Côté transmission, d’après ce qu’on en voit de l’extérieur, contrairement à l’horrible pédalier, cette cuvette de boîtier de pédalier semble être une pièce respectable.
Cependant l’axe me paraît étrange avec ses écrous plutôt que des vis… Cette construction me rappelle des horreurs made in china. Pourtant les apprentis mécanos du dimanche poussent rarement, et la curiosité et leur « talent », jusqu’à modifier le jeu DE pédalier, ni même à simplement régler le jeu AU pédalier… J’aurais la solution lors du démontage !
Qui dit chaîne aux plaques de maillons ajourées dit haut de gamme.
Cette chaîne date sans doute de la première vie du vélo, ce qui voudrait dire qu’elle doit se trouver depuis longtemps allongée au-delà du raisonnable… En fait pas tant que je pouvais le penser, mais la mesure le confirme : 1,4 % d’allongement, c’est beaucoup trop !

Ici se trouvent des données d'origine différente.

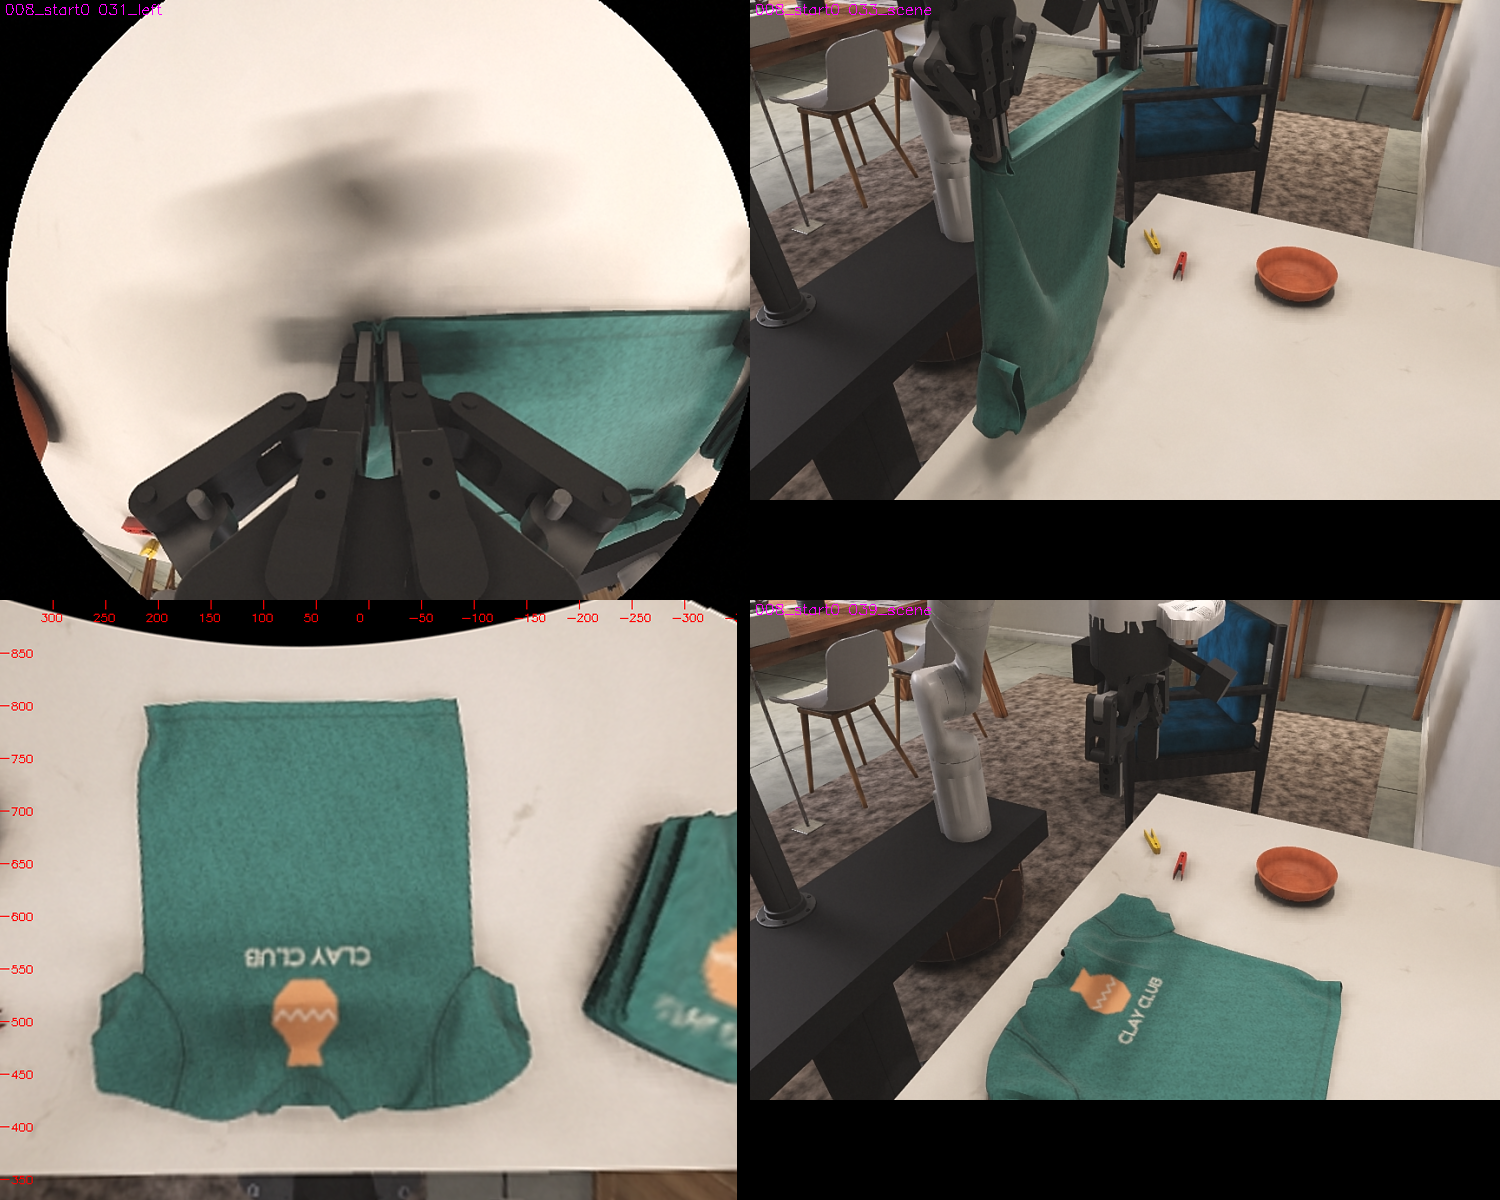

Pas de problème, les manettes de dérailleurs Campagnolo sont en accord avec ce vélo Italien.
Un des rares éléments qui reste d’origine… Sans doute parce que le passage de vitesses au cadre est perçu comme ringard, et ne mérite pas d’être récupéré !
D’origine, les dérailleurs avant et arrière étaient eux aussi des Campagnolo. A priori du Nuovo Record, mais faute de trouver mieux pourquoi pas du Nuovo Gran Sport ? Il semblerait qu’il y ait eu les deux de montés selon les années.
Ce vélo est bien un Bianchi Rekord 748… puisque c’est écrit dessus !
Notez le jeu de direction lui aussi siglé Bianchi sur les cuvettes supérieure et inférieure…
… tout comme la fourche.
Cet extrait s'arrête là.